Questions and Answers

Operator [1]

 (Operator Instructions)

 Neal Dingmann, SunTrust.

 Neal Dingmann, SunTrust Robinson Humphrey - Analyst [2]

 Could you talk about how you'd try to complete the Delaware, any different than your Midland Basin wells?

 Bryan Sheffield, Parsley Energy Inc - CEO [3]

 I think in the beginning we just applied our Midland Basin completions very simple, probably more sand per foot, closer to 1,800 or 1,900 pounds per foot, more than at the time 1,600 to 1,700 pounds per ft in Midland. But that's the only difference, and we're using full slick-water frac, hardly any gel. So very similar to the Midland Basin, but I do see us increasing the same content in the Delaware.

Operator [4]

 Drew Venker, Morgan Stanley.

 Drew Venker, Morgan Stanley - Analyst [5]

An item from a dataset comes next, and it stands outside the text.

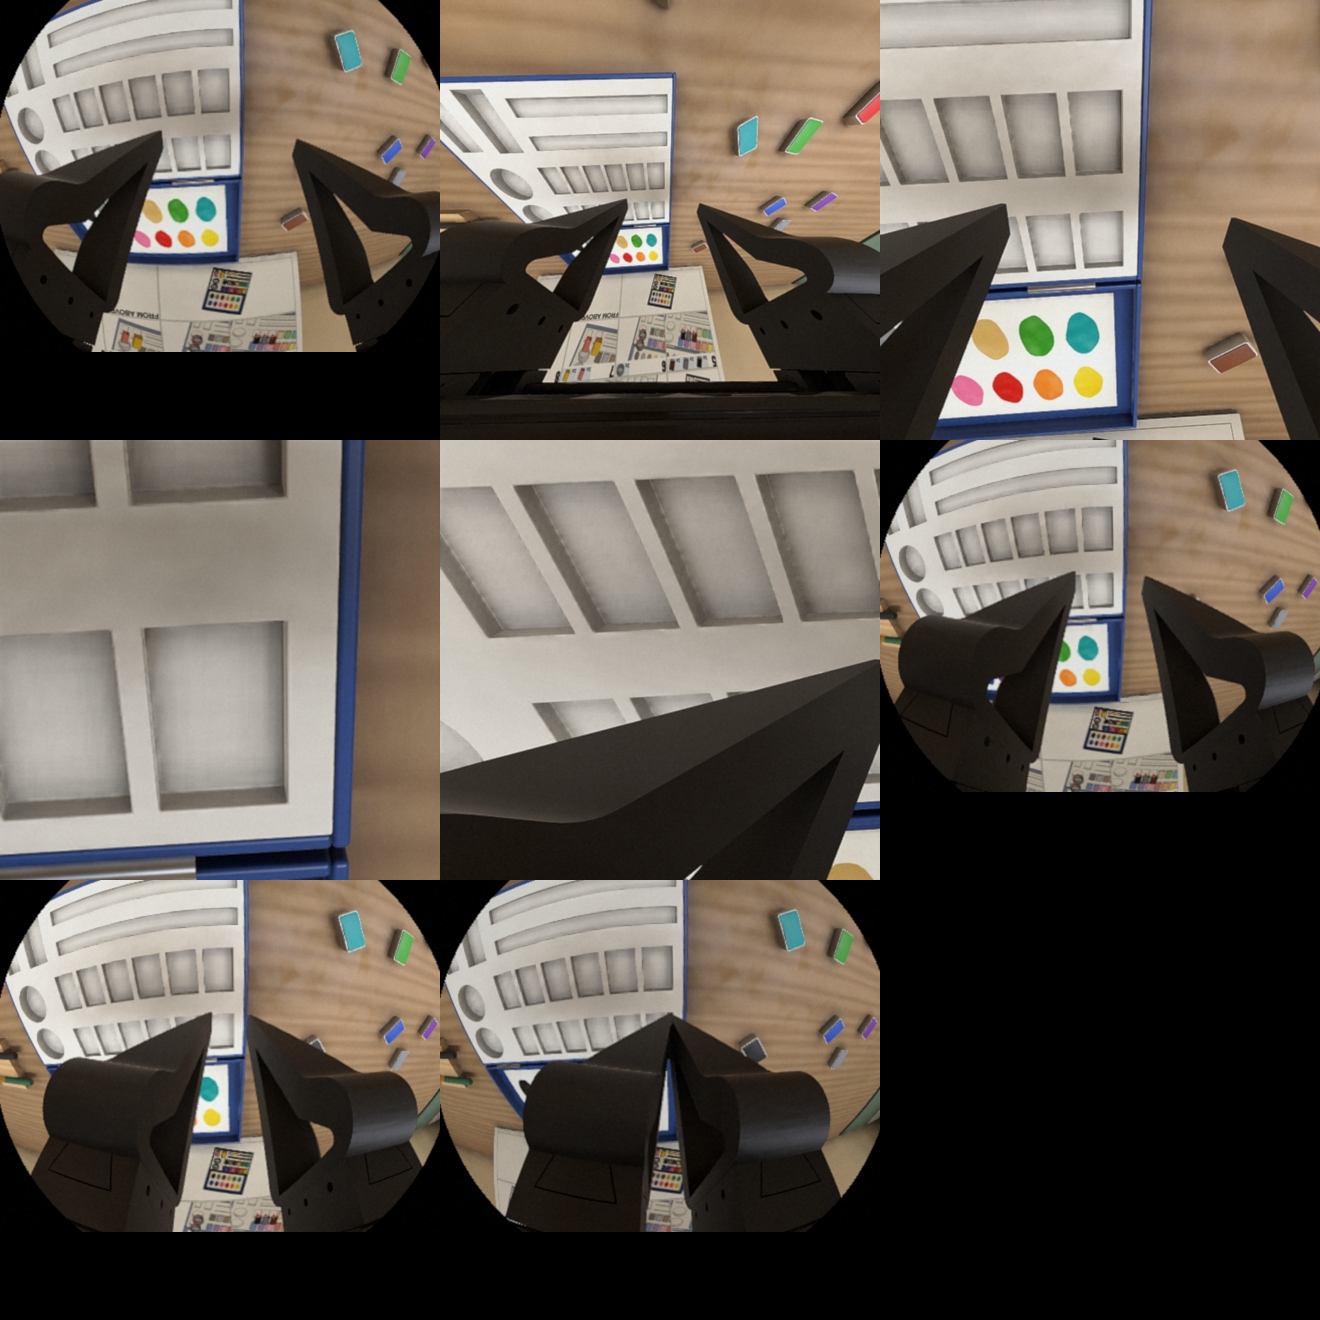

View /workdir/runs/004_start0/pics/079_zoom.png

 I was hoping you'd provide some more color on that development scenario that you laid out through 2018 in your slide deck/ What kind of commodity prices would each of those matchup with and any other assumptions you could detail, like well costs or well performance assumptions?

 Bryan Sheffield, Parsley Energy Inc - CEO [6]

 I think that I kind of look at the slide and this is derived off probably the past week's strip, and I think it's fair to think every $10, I've said before in other quarters, every $10 we would add a rig so that would be on top of our mentioning looking into 2017 with six rigs. If we start seeing an oil price rally you could potentially see an additional rig every $10 increments. On the service cost, we all know that service costs will eventually bump upward and hopefully it's in line with an oil price rally, but at times it's not, so we have to prepare for that so that could be a drag on my earlier comment.

 Drew Venker, Morgan Stanley - Analyst [7]

 Just to follow-up on Neal's question on the Delaware Basin completion design, as you ramp-up next year do you expect a slow increase in your proppant loadings, or can you just talk about how you plan to test different completion designs next year?

 Matt Gallagher, Parsley Energy Inc - COO [8]

 Where legging up quite a bit. Recent designs are going to be 2,500 plus pounds per foot and we have a multitude of specific tests down the spectrum of line items on that side, but we want to start with the baseline with our Midland Basin completion technique. On Midland we continue to incrementally push but the Delaware with the offset results and the vintage of where they're at over there, we're kind of legging up in a larger step fashion.

 Bryan Sheffield, Parsley Energy Inc - CEO [9]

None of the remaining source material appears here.